What Are Guaranteed Minimum Death Benefits?

November 1, 2019

If a contract owner dies in the accumulation phase, a deferred annuity contract will, at a minimum, pay the accumulation value to a named beneficiary. Sometimes the contract may be continued by the beneficiary, with the beneficiary as the new owner. The contractual payout of this benefit varies by policy and can be payable as a lump-sum payment or as periodic annuity payments.

Most, but not all, variable annuity contracts provide a standard Guaranteed Minimum Death Benefit (GMDB) during the accumulation period equal to the greater of (a) the contract value at death or (b) premium payments minus any prior withdrawals. The “return of premium,” or ROP, GMDB gives contract owners the confidence to invest in the stock market, important in keeping up with consumer inflation, as well as the security of knowing their families will be protected against financial loss in the event death occurs as a time when the account value has incurred losses due to negative market returns.

Beyond ROP there are also several types of enhanced GMDBs that provide additional growth and/or protection of account value. The different types of enhanced GMDBs are described below, some of which have additional associated charges.

Contract Anniversary Value or Ratchet

Some life insurance companies offer death benefits that step up or increase based on pre-determined criteria. Called contract anniversary value or ratchet, these enhanced GMDBs are equal to the greater of (a) the contract value at death, (b) premium payments minus prior withdrawals, or (c) the contract value on a specified prior date. The specified date could be a prior contract anniversary date, such as the date at the end of every seven-year period, every anniversary date, or even more often. A ratchet GMDB locks in the contract’s gains on each of the dates specified.

Initial Purchase Payment With Interest or Rising Floor

Some insurers offer a rising floor GMDB that is equal to the greater of (a) the contract value at death or (b) premium payments minus prior withdrawals, increased annually at a specified rate of interest.
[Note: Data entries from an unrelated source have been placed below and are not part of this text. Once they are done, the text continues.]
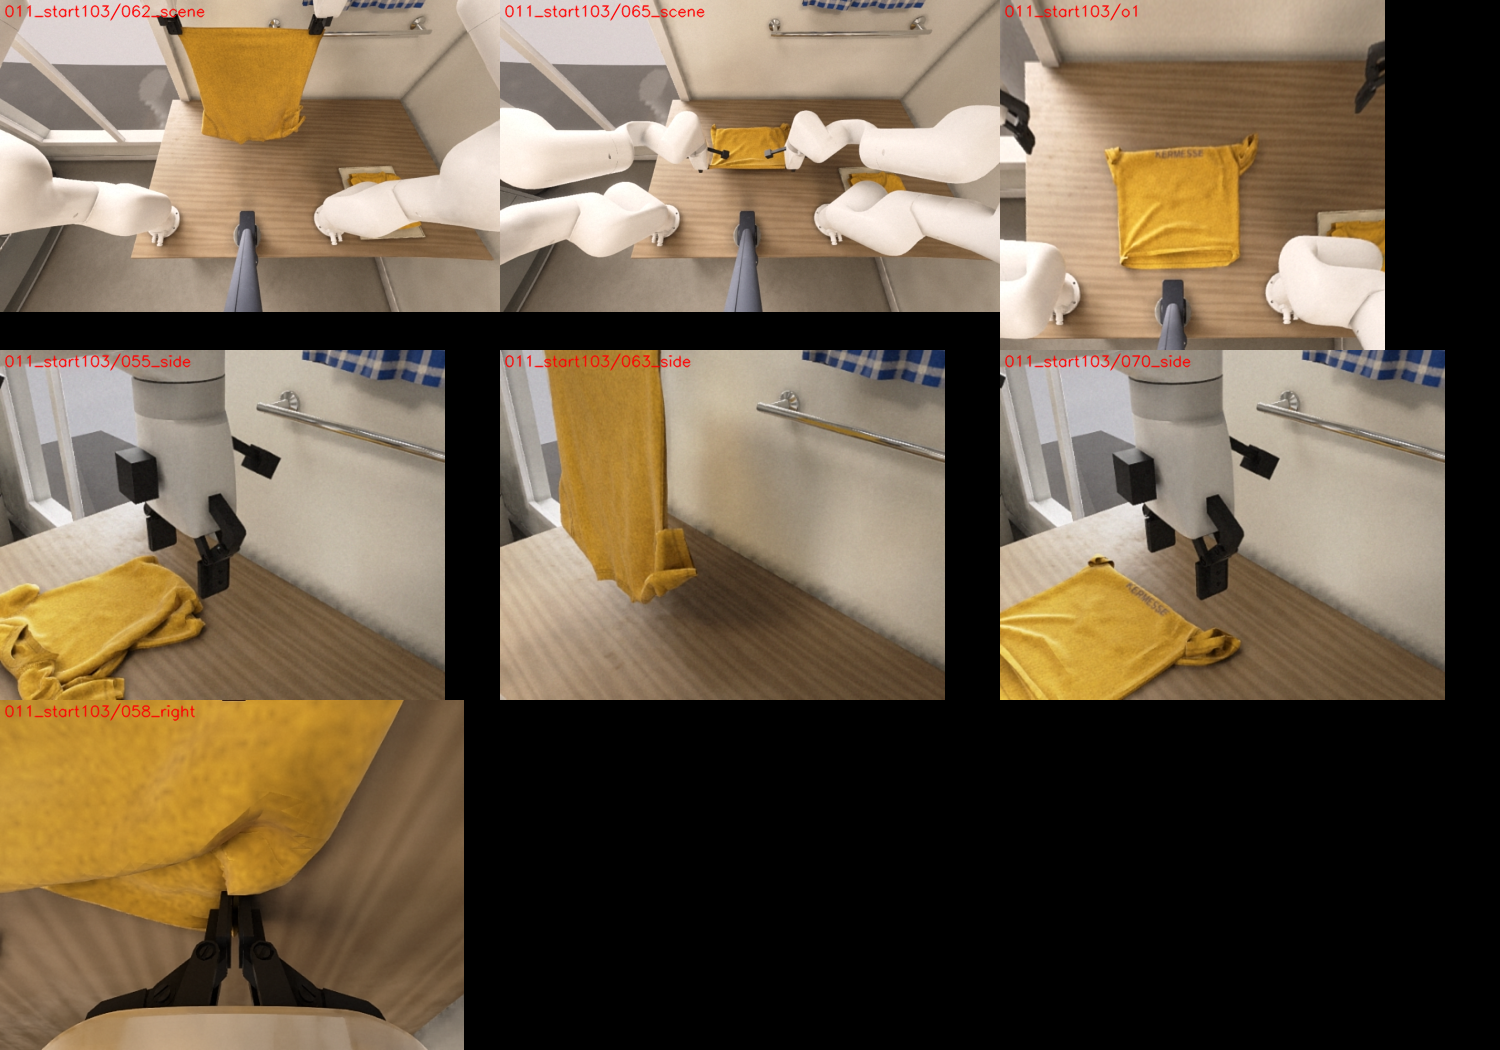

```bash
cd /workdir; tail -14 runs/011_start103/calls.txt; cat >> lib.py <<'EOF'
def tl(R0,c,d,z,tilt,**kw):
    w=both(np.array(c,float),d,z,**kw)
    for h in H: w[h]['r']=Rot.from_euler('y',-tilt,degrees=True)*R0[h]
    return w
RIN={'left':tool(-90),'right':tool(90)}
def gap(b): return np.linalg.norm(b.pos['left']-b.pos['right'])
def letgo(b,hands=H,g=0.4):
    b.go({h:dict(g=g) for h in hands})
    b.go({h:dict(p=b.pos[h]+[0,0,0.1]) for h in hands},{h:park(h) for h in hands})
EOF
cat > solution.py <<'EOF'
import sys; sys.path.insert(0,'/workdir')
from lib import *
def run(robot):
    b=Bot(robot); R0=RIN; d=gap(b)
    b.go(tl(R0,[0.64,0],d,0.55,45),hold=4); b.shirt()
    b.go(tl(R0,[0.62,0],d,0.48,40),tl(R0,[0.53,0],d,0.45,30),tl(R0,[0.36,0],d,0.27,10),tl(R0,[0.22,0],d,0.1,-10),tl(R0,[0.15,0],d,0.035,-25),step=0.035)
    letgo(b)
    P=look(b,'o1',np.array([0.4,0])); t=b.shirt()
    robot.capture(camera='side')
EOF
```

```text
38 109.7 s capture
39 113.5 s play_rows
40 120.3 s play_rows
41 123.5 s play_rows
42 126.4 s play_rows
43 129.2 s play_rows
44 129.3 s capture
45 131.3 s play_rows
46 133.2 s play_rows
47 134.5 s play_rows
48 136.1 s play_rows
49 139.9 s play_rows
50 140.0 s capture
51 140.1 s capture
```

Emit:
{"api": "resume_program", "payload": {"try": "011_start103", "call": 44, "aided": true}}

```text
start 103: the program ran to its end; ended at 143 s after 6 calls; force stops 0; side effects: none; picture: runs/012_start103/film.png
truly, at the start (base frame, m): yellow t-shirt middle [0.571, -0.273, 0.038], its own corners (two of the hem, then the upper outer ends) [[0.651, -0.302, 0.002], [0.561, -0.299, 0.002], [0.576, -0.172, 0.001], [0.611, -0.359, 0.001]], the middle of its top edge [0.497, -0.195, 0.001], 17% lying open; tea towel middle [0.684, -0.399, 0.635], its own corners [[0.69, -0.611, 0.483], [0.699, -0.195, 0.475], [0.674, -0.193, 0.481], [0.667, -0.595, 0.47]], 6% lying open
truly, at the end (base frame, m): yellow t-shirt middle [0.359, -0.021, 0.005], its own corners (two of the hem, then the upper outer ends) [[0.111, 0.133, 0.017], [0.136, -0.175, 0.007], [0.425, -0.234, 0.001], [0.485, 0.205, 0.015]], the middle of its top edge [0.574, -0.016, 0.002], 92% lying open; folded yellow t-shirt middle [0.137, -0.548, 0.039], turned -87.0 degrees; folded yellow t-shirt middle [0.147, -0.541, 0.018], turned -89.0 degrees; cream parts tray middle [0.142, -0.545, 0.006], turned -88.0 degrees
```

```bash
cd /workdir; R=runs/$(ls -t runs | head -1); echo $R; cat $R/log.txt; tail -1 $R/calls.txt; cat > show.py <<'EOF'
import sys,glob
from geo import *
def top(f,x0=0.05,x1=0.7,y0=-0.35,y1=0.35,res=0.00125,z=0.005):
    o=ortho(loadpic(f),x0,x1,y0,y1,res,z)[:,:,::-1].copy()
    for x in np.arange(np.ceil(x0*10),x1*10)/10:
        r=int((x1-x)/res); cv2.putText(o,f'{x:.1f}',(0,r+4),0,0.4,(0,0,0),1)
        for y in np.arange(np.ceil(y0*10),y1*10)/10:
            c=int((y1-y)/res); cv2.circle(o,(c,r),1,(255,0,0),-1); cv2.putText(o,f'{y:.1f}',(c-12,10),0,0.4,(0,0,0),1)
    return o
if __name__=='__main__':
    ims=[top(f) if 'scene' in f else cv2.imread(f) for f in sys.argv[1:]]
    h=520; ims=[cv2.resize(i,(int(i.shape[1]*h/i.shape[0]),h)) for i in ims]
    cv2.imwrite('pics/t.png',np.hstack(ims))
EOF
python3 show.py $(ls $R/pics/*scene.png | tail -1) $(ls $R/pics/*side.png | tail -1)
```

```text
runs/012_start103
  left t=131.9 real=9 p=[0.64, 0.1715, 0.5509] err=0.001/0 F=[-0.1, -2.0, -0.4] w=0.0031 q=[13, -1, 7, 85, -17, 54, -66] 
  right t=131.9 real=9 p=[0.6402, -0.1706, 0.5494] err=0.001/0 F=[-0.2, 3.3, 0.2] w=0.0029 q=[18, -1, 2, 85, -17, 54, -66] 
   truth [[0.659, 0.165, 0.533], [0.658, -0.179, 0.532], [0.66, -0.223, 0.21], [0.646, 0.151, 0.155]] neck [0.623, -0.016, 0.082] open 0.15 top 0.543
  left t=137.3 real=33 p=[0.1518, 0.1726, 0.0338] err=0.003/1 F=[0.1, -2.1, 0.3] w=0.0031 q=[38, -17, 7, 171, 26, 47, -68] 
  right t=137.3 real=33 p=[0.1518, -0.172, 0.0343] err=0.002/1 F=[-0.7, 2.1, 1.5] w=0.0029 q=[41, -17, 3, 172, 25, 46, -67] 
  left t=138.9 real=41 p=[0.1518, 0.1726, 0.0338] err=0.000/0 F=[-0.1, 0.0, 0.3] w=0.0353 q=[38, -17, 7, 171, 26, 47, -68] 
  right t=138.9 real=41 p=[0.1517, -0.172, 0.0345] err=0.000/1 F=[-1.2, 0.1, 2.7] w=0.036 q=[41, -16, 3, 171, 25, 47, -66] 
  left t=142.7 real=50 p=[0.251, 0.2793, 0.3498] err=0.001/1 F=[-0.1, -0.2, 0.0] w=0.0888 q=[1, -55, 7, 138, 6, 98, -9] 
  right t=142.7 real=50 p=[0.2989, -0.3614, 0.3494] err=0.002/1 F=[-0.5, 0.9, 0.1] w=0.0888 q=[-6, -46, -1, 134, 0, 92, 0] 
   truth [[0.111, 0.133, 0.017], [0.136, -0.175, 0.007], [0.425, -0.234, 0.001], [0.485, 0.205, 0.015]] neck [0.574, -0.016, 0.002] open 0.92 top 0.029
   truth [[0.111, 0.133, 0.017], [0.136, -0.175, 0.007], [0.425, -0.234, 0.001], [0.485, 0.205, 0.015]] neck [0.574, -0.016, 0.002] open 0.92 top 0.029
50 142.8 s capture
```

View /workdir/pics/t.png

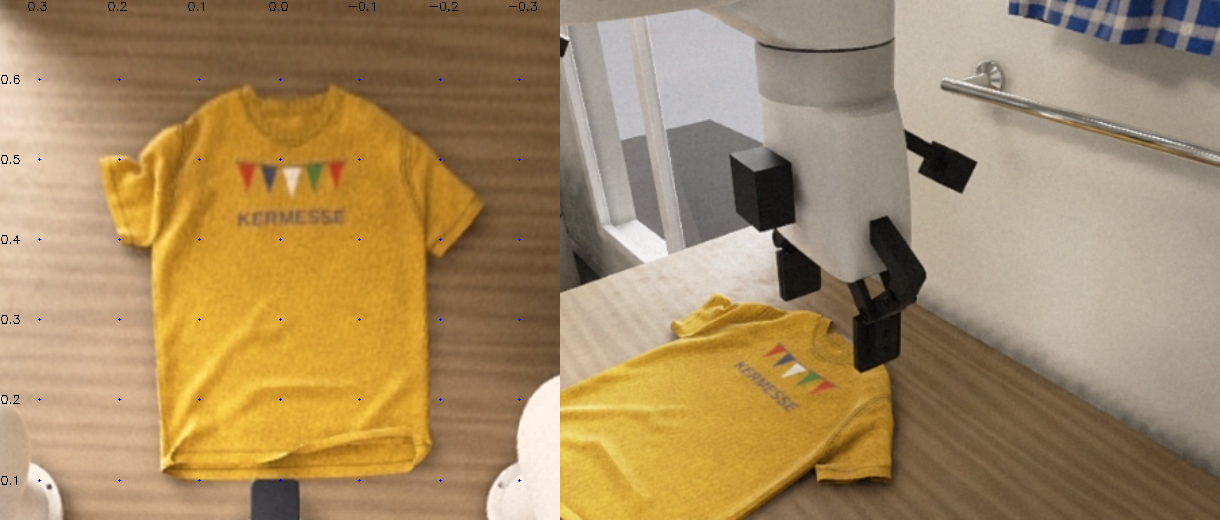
In some cases, a ratchet and a rising floor may be available within the same contract. Some contracts offer a choice of a ratchet or a rising floor. Though they have become less common and more expensive in recent years due to low interest rates, they are still available.

Enhanced Earnings Benefits

Not all variable annuity death benefits are associated with protection against falling markets. Many variable annuity contracts offer enhanced earnings benefits (EEB) that provide a separate death benefit to help offset federal and state income taxes payable upon death on any gains in the contract. With this feature, beneficiaries receive not only the base death benefit amount, but also an additional amount that is usually equal to a percentage of the contract’s earnings at death, e.g., 40 percent.